Our Lady Star of the Sea Catholic church is located at 181-185 Goondoon street (south-west corner with Herbert Street). It has an adjoining school. It is the third Catholic church to be built in Gladstone.

The first Catholic church in Gladstone was St Mary's Church in Auckland Street. It was opened on 1 March 1874 by the Rev. Dean Murlay, but did not have a resident priest until 1885. However, in 1902, the land was resumed to build a new railway line between Gladstone and Rockhampton.

A site of 2 acre bounded by Goondoon Street, Herbert Street and Glenlyon Road was purchased with a plan to build a precinct to eventually comprise a church, a school, a convent and a monastery. The monastery would serve as both a presbytery and a sanitorium for missionaries working in the Pacific islands. The architects for the new church and school were Eaton and Bates; the builders were Robinson & Freeman. The new church was opened on 19 January 1902 by the Bishop of Rockhampton, Joseph Higgins.

A larger church was required to meet the growing parish, leaving to the current church being built in 1924 at a cost of £2700. The foundation stone was laid on 13 April 1924 by the Bishop of Rockhampton, Rev. Joseph Sheil. It was officially opened on 16 November 1924. The second church continued to be used as part of the school.

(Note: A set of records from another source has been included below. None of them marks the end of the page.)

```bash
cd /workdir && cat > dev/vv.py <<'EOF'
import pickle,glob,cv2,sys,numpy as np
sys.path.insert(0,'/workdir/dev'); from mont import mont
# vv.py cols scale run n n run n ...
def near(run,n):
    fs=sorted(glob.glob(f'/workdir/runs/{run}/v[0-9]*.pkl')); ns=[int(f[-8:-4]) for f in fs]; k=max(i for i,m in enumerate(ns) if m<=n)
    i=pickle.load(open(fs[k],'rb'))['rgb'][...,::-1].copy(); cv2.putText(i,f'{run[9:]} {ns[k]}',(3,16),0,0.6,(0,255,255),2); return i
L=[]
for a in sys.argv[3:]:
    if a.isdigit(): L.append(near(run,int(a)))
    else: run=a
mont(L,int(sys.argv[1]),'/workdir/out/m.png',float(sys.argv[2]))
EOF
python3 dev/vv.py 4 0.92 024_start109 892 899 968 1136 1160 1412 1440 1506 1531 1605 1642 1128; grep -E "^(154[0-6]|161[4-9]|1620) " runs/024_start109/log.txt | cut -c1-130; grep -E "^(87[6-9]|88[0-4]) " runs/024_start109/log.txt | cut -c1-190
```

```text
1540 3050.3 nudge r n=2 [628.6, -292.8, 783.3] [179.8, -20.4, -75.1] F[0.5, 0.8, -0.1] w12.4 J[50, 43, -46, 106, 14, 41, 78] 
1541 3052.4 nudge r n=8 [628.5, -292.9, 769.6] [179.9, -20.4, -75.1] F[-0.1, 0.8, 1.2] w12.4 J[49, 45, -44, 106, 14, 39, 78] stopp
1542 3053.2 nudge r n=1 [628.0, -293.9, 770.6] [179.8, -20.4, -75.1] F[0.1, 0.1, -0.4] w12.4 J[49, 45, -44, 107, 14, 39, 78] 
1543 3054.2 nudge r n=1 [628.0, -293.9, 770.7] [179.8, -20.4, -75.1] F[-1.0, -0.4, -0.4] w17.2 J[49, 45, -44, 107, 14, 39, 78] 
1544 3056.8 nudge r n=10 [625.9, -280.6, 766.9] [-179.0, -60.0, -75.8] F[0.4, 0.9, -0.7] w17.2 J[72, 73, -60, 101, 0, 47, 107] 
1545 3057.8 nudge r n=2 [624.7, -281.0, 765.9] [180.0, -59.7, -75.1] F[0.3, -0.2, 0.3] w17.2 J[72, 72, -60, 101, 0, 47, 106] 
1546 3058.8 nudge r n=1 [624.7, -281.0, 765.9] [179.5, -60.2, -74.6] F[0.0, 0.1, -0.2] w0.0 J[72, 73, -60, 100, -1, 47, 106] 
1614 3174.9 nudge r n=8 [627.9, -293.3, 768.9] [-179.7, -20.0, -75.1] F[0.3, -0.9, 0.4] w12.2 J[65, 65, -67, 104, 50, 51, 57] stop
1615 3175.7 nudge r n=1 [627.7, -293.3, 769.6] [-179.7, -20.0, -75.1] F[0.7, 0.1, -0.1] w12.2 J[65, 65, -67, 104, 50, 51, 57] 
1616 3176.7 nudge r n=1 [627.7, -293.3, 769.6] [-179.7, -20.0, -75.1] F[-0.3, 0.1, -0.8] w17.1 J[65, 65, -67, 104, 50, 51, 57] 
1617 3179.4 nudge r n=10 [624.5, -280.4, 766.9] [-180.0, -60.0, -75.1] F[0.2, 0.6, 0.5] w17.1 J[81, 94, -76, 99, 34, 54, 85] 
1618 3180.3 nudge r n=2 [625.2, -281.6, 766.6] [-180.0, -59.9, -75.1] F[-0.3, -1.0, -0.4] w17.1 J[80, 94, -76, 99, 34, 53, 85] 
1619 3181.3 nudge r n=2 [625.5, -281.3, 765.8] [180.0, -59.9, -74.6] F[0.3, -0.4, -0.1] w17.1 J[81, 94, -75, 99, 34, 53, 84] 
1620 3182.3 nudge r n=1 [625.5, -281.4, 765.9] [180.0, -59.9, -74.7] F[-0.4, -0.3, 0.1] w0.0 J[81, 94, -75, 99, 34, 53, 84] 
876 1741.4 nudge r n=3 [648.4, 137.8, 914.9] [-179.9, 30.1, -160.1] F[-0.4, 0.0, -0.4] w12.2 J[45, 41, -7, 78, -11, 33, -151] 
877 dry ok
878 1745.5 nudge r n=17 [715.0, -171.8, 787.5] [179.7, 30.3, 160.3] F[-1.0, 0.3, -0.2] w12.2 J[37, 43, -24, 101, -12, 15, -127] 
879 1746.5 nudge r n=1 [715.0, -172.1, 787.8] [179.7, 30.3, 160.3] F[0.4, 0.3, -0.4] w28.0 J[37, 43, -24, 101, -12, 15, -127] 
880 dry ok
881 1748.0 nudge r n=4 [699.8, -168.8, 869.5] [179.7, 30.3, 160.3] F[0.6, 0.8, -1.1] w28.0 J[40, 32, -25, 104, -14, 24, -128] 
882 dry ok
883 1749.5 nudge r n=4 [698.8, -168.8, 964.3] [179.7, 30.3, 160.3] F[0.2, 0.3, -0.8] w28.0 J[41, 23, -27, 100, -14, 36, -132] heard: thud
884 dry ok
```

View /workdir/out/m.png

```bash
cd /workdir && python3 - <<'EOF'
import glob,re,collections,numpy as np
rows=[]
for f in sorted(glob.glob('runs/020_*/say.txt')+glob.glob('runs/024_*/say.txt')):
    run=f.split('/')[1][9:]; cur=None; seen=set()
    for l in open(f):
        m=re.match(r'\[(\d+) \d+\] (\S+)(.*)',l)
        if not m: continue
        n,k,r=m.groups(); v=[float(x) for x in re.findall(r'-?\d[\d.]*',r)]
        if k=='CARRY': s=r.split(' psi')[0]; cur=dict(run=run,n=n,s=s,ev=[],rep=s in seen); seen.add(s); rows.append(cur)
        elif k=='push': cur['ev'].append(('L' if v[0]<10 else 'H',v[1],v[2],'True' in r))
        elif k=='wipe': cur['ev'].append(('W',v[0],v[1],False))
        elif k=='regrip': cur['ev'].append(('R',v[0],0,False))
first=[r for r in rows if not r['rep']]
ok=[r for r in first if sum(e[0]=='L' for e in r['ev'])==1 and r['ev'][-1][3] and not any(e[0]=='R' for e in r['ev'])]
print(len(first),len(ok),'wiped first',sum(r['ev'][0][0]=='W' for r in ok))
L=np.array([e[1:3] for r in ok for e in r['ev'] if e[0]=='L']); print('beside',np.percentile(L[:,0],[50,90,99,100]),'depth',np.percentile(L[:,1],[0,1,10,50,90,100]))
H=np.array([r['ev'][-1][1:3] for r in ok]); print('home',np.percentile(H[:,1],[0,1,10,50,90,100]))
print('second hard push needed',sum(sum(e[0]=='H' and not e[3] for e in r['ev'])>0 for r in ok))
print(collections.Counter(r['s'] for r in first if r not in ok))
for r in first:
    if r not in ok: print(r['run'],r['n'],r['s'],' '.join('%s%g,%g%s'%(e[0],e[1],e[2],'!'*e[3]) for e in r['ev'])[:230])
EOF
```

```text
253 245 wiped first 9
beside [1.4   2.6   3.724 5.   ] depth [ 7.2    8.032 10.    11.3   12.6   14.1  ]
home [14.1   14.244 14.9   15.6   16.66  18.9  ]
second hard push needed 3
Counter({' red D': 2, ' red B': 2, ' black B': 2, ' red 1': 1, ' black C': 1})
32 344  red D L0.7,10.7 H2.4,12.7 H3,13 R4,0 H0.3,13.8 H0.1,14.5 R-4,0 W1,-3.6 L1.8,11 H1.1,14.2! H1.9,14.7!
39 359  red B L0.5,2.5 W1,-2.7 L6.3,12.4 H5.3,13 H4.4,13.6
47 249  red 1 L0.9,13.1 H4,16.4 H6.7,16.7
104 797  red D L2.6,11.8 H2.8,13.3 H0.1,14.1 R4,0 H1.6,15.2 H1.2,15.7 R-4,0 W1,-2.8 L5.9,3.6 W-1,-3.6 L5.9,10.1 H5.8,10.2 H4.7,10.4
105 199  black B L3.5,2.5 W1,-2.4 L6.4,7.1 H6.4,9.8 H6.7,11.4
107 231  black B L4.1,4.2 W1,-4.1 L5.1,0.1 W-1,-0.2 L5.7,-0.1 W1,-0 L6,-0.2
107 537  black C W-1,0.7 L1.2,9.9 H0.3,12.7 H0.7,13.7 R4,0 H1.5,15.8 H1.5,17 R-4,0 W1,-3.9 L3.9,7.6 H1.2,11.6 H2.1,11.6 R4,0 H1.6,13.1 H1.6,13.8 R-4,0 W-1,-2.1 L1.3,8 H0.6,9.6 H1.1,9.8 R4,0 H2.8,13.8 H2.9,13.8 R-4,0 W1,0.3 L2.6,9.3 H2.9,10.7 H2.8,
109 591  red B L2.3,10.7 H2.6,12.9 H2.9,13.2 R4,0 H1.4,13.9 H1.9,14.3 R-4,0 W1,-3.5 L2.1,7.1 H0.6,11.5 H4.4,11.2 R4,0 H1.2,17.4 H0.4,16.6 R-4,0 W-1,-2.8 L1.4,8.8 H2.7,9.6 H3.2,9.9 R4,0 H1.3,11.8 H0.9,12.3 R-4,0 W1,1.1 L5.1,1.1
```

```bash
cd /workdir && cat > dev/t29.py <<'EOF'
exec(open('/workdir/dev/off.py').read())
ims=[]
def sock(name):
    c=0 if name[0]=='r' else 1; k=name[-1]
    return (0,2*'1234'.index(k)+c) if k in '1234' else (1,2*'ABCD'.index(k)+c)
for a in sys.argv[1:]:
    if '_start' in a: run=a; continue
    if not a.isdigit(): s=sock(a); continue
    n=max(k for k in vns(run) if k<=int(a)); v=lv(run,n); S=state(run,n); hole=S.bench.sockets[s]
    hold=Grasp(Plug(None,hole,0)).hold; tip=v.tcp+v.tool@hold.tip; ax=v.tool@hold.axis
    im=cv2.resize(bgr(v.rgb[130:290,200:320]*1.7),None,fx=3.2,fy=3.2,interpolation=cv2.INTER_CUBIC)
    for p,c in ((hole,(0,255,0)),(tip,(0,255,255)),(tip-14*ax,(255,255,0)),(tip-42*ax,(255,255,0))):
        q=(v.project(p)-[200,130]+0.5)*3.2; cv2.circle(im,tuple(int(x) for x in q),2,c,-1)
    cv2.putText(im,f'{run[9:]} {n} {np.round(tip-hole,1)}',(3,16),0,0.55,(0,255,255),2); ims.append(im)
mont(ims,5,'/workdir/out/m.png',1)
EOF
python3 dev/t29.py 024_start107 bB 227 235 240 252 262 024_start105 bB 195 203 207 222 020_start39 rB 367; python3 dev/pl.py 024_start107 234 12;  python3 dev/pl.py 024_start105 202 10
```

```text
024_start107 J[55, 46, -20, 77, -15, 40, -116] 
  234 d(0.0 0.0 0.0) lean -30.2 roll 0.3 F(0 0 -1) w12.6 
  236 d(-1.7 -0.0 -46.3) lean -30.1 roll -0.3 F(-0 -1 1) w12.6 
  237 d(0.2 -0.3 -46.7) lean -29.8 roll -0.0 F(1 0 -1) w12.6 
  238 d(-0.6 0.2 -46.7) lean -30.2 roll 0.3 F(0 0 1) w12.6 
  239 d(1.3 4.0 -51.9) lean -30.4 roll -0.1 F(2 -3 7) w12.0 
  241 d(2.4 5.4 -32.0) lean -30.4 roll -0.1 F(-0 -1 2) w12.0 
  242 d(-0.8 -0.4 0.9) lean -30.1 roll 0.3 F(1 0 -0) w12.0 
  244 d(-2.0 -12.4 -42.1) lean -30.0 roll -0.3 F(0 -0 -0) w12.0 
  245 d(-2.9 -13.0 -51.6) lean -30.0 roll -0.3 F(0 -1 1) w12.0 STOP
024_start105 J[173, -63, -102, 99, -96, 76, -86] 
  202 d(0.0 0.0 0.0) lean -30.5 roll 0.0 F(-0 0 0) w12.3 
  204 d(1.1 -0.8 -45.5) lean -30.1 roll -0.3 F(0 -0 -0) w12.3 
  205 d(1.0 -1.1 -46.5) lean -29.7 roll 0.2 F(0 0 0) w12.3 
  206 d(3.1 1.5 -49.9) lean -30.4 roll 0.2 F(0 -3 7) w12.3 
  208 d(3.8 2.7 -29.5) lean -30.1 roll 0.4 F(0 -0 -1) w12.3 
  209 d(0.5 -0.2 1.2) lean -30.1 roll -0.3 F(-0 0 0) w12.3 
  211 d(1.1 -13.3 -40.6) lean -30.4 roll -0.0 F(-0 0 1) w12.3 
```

In the cyclone of 2 March 1949, the convent and school were destroyed but the church survived.

== Education ==
Gladstone Central State School is a government primary (Prep-6) school for boys and girls at 74 Auckland Street. In 2017, the school had an enrolment of 342 students with 24 teachers (22 full-time equivalent) and 16 non-teaching staff (12 full-time equivalent). In 2018, the school had an enrolment of 356 students with 25 teachers (23 full-time equivalent) and 16 non-teaching staff (11 full-time equivalent). It includes a special education program.

Star of the Sea Catholic Primary School is a Catholic primary (Prep-6) school for boys and girls at 181 Goondoon Street. In 2018, the school had an enrolment of 261 students with 24 teachers (17 full-time equivalent) and 17 non-teaching staff (9 full-time equivalent).

There are no secondary schools in Gladstone Central. The nearest government secondary school is Gladstone State High School in West Gladstone to the south.